Schon 2002 kam aus Washington die Prognose, dass der Anteil Afrikas südlich der Sahara an den Ölimporten der USA von damals zehn Prozent auf 25 Prozent im Jahr 2015 steigen könnte. Heute liegt der Anteil Afrikas südlich der Sahara an den US-Ölimporten bereits bei 18 Prozent.

Das damals von neutralen Experten abgeleitete strategische Interesse der USA an Afrika wird inzwischen offen eingestanden: »Afrika hat eine wachsende strategische Bedeutung für die globale Sicherheit«, erklärte jüngst die Vizestaatssekretärin für Afrika im Pentagon, Theresa Whelan.

Seit Bushs erstem Afrikabesuch haben sich die USA in Afrika militärisch stärker engagiert als in der gesamten Zeit seit dem Ende des Kalten Kriegs. Dabei werden zwei grundlegende Ziele verfolgt: Zum einen sollen der ungehinderte Zugang zu den wichtigen Märkten und der Zugriff auf strategisch wichtige Rohstoffe garantiert werden, zum anderen geht es um die militärische Sicherung von Verkehrswegen, damit die Rohstoffe bis in die USA gelangen können.

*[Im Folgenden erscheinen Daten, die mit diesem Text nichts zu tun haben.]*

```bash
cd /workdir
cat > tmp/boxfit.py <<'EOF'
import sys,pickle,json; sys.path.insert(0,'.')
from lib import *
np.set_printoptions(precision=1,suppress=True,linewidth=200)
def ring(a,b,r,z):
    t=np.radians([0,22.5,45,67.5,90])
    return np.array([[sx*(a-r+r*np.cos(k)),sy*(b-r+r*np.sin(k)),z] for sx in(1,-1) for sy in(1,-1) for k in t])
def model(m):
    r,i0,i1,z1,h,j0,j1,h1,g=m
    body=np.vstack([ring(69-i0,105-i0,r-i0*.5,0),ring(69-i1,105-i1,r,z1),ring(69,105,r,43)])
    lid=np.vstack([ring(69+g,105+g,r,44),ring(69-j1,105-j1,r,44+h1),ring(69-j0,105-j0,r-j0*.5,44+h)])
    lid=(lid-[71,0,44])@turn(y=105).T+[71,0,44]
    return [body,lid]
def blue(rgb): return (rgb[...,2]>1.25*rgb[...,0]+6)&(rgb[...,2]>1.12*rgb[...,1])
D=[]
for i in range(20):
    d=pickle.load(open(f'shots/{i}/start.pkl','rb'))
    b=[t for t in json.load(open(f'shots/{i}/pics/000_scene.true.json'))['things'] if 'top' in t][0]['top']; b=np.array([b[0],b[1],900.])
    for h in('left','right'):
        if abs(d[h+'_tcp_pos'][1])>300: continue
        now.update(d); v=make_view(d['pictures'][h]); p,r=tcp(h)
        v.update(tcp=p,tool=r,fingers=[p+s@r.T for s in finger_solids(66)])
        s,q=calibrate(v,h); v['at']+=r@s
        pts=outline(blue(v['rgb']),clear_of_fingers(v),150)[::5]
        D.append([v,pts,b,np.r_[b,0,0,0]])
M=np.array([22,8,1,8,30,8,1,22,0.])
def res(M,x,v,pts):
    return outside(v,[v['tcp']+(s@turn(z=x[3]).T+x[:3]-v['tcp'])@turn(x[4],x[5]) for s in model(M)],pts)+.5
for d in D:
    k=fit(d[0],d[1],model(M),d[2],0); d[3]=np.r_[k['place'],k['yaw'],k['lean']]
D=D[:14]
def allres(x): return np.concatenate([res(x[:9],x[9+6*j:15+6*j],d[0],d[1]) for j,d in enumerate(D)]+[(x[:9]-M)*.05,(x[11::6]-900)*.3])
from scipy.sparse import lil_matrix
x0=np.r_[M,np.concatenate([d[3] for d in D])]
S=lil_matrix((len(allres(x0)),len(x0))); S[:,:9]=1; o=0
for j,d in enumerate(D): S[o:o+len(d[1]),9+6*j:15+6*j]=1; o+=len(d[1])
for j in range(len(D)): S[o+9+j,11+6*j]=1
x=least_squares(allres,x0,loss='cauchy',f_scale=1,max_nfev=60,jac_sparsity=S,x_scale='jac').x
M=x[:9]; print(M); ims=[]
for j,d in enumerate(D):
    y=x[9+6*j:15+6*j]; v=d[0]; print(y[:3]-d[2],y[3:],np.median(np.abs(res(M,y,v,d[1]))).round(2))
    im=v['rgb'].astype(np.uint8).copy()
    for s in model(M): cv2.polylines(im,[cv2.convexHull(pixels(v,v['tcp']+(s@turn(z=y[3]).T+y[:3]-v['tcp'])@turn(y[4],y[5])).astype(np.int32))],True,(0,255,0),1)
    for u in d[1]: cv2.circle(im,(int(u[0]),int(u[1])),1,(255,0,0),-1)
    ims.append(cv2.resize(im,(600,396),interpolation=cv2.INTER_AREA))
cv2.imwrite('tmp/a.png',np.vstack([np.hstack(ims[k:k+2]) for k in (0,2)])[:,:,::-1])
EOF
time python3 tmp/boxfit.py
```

Offensichtlichster Ausdruck für diese neue Strategie ist die Einrichtung des neuen AfrikaKommandos der USA-Streitkräfte (Africom) unter Vier-Sterne-General William Ward, das am 1. Oktober 2007 seine Arbeit aufgenommen hat. Die Zentrale ist zunächst in Stuttgart, im USHauptquartier des europäischen Kommandos, angesiedelt worden. Bis Ende 2008 soll das Kommando aber nach Afrika verlegt werden. Als Aufgabenstellung nennt das Pentagon die »Terrorgefahr«, die von zerfallenden Staaten ausgehe. So soll die verstärkte Präsenz von USATruppen in Afrika verhindern, dass »instabile Länder« von Extremisten als Unterschlupf und zum Anwerben von Kämpfern genutzt werden.

In Afrika selbst hat sich das gewachsene Interesse seitens der USA, Chinas und mit Abstand der EU in relativ hohen Wachstumsraten niedergeschlagen Doch bei der Normalbevölkerung kommt davon nichts an. Über 300 Millionen der gut 900 Millionen Afrikaner leben statistisch von weniger als einem US-Dollar pro Tag. An ihnen gehen der Boom und die USA-Strategie komplett vorbei. Bushs Reise wird daran nichts ändern.